L’entrepreneur Édouard Reinach « veut permettre aux gens qui travaillent et qui n’ont pas la possibilité d’aller manifester de se mobiliser contre la hausse des frais de scolarité ». Sur le site Internet Fondrouge.org qu’il a conçu, on échange un dollar contre chaque pixel d’un carré blanc qui se remplit lentement de points rouges. Les dons seront intégralement reversés au financement de la campagne de publicité contre la hausse des frais de scolarité.
Avec 4 415 $ en un peu moins d’un mois, la récolte est moins généreuse que ce qu’avait espéré Édouard Reinach, 27 ans, qui prévoyait au minimum 6000 $. Mais le défi est en partie relevé puisque la majorité des 263 donateurs ne sont pas des étudiants. Les dons vont de 1 à 100 $ pour une moyenne de 17 $ environ. Ils sont accompagnés du nom et d’un message des acheteurs de pixels : « je suis fière de cette jeunesse qui s’implique socialement », « Parce qu’avec 1625 $ de hausse, je ne serais pas allé l’université. Le Québec a besoin de diplômés, pas d’endettés », peut-on lire dans la rubrique Donateurs du site.
Édouard Reinach n’en est pas à son premier coup en matière de militantisme étudiant. En 2005, il était président de l’Association des étudiants du Collège de Rosemont et menait ses troupes en grève pour une première dans l’histoire du collège. L’année suivante il gérait l’après-grève à la Fédération étudiante collégiale du Québec (FECQ) en qualité de coordonnateur aux relations et communications. Aujourd’hui entrepreneur, il n’oublie pas la cause étudiante.

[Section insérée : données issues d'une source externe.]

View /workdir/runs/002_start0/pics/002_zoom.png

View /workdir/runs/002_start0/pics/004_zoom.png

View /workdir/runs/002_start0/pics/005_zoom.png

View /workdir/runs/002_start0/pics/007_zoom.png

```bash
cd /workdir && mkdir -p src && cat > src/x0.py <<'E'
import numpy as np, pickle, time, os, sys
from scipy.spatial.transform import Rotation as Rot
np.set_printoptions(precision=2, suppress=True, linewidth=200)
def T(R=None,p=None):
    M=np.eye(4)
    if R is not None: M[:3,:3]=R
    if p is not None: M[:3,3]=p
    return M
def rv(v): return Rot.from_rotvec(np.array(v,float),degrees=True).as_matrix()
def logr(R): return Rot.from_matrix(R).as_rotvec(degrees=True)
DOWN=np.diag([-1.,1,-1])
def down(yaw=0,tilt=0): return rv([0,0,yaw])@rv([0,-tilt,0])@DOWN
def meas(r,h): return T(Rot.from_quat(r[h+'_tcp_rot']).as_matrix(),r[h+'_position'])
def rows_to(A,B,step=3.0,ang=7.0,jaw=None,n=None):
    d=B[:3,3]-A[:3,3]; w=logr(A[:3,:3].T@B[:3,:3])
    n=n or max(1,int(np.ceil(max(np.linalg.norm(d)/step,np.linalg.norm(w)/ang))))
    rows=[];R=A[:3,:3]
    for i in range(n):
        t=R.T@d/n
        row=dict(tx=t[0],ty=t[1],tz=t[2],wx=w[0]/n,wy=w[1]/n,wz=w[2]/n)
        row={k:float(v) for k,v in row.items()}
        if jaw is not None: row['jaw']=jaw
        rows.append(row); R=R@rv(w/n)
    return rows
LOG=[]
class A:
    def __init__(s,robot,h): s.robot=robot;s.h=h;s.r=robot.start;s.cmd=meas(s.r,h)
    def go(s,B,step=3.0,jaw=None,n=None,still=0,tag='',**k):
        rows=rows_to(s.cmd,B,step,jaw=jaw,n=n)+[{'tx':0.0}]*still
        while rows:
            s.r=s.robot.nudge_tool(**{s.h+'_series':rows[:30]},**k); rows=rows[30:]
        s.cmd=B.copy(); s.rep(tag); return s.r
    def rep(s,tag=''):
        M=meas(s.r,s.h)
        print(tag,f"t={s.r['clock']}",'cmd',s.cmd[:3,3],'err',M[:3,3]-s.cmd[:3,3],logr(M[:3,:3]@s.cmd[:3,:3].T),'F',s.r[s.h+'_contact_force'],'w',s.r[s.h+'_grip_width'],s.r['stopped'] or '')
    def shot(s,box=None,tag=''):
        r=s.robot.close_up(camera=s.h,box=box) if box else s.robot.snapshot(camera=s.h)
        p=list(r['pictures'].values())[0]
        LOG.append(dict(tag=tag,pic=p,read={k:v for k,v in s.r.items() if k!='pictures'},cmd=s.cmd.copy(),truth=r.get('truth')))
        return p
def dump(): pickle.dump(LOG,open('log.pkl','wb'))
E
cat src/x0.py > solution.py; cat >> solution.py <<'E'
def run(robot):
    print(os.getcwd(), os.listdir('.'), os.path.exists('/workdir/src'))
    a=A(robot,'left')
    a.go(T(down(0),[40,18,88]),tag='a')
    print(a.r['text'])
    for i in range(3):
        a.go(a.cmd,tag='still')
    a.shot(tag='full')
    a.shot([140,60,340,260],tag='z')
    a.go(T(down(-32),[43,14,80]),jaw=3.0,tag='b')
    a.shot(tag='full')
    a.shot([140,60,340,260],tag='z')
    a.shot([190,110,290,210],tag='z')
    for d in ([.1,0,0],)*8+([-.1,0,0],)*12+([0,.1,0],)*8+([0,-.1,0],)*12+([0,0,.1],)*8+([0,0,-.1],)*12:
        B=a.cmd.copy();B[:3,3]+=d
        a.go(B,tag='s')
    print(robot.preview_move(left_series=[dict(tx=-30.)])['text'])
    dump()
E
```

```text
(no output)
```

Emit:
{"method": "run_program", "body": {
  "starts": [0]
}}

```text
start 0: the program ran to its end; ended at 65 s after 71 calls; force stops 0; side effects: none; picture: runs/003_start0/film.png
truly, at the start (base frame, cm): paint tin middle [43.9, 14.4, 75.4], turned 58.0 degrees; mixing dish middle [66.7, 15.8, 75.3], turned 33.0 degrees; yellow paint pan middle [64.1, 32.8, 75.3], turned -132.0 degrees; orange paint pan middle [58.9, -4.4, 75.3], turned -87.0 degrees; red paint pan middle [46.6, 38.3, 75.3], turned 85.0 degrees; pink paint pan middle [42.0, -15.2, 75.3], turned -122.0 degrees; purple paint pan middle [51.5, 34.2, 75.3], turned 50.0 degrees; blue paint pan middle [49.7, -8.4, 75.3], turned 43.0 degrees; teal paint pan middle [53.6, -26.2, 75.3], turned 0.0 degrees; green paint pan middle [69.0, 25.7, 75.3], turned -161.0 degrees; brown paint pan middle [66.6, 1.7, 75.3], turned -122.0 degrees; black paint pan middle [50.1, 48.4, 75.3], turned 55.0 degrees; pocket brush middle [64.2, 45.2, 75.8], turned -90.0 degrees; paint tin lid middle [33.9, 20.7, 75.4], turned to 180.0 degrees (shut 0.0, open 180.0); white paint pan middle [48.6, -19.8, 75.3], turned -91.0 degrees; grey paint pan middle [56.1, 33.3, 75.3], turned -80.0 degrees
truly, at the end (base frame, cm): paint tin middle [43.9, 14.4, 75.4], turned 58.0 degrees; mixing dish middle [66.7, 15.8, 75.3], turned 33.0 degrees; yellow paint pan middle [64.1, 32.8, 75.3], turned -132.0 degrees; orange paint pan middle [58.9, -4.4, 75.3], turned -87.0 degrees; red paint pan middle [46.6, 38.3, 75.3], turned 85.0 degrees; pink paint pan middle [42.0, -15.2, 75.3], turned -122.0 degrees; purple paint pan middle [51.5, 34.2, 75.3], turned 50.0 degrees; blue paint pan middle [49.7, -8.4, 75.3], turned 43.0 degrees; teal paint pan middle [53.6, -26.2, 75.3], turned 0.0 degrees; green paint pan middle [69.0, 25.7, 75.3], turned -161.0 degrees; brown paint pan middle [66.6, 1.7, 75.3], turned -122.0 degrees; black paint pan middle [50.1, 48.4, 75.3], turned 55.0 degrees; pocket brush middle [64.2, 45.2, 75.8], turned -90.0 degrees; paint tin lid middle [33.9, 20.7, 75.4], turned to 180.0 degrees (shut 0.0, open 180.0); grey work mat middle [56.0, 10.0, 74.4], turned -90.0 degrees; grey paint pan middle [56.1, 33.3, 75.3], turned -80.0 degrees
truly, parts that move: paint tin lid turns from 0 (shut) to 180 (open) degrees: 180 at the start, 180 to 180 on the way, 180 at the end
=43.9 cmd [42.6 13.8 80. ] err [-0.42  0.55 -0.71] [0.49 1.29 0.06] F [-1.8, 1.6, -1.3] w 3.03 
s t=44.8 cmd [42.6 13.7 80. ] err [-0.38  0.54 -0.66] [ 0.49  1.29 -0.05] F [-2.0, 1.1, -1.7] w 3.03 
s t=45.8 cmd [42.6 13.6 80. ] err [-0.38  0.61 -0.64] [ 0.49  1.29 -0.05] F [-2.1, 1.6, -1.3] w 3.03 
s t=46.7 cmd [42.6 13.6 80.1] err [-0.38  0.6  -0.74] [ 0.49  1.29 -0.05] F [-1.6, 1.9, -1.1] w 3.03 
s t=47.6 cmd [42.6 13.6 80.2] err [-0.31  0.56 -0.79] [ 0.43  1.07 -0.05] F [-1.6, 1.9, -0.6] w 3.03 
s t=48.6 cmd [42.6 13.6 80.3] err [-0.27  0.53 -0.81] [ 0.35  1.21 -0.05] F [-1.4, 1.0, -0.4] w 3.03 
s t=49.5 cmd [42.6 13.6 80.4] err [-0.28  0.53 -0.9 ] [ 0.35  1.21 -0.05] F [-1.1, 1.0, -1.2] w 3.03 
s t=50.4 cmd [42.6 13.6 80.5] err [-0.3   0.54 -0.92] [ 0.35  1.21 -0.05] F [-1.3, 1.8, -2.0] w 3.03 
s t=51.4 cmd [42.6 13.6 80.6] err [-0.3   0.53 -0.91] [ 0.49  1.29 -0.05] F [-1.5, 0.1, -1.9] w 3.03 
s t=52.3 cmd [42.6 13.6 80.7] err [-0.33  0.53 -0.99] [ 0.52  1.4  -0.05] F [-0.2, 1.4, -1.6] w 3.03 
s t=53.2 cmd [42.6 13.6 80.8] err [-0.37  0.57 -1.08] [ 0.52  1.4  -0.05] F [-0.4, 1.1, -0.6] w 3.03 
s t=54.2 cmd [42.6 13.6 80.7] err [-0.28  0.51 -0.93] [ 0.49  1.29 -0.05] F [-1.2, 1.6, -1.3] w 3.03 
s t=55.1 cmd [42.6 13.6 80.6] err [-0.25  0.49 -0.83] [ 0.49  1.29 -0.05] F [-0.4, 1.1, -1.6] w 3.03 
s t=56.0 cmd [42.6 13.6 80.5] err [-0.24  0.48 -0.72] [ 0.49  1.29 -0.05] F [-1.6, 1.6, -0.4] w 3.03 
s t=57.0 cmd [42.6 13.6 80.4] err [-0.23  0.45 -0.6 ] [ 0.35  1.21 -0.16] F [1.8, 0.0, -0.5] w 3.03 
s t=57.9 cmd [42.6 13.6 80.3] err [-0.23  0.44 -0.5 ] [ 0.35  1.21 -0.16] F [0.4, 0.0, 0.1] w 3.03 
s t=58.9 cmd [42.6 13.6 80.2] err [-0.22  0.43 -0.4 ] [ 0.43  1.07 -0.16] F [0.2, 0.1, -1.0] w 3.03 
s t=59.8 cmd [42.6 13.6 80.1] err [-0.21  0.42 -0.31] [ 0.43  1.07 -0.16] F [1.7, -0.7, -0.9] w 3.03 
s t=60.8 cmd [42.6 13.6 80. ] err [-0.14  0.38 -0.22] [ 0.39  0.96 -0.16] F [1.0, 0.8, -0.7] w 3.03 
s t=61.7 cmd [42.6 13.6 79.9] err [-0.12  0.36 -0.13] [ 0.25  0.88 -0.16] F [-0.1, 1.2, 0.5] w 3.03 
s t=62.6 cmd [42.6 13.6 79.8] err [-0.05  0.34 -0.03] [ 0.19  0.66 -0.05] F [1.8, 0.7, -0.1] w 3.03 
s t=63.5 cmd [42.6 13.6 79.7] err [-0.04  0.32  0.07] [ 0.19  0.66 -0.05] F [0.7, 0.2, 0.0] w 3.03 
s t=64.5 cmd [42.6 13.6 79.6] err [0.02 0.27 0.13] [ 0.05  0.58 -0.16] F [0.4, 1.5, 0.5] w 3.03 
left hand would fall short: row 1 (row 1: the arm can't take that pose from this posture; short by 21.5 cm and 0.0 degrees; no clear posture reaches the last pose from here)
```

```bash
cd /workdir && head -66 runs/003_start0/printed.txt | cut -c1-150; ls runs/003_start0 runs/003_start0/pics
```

« Je pense qu’on avancerait plus vite si les entreprises prenaient part au débat, plaide Édouard Reinach. Le gouvernement néolibéral pense uniquement en termes économiques, et tant que les acteurs majeurs de l’économie ne s’impliqueront pas, on n’aura rien.» Il a donc pris les armes en mettant à la disposition du projet Fond Rouge son agence de communication interactive, Hypractif, qu’il a lancée en 2010.
Au-delà des étudiants
«On veut montrer ce que l’éducation représente comme investissement économique et social, résume Édouard Reinach, dont l’équipe tourne actuellement le spot publicitaire. On veut montrer que la meilleure manière de modifier le régime des prêts et bourses est que les étudiants n’en aient pas besoin.» Plus les contributions seront importantes, plus la diffusion du film sera large, explique M. Reinach, alors que la date de lancement n’est pas encore fixée. Sur LaPresse.ca et Tou.tv, les plates-formes que Fond rouge a choisies comme supports de la future campagne de pub, 1000 visionnements coûtent entre 30 et 60 dollars.
«On va toucher les lecteurs d’actualités et la population des plus de 35 ans. On veut aussi toucher les gens qui vivent en région, qui sont généralement moins pro-étudiants qu’à Montréal», explique M. Reinach. Une vidéo plus longue sera également disponible sur Youtube, prête à être partagée sur les réseaux sociaux.
Après la manifestation du 22 mars, le gouvernement est plus enclin à négocier, selon M. Reinach. Pour l’équipe bénévole de Fond Rouge, c’est le moment de frapper : «La période des négociations, c’est là qu’il faut rallier l’opinion publique à ta cause.»
le rouge passe au vert
Le projet Fond Rouge a déjà fait un petit. Sur la toile, le site carrevert.ca propose, non sans ironie, d’acheter un « prestigieux carré vert en feutre» en soutien à la hausse des frais de scolarité, pour la modique somme de 1625 $ ou par cinq paiements faciles de 325 $ en référence à l’augmentation prévue par le gouvernement Charest.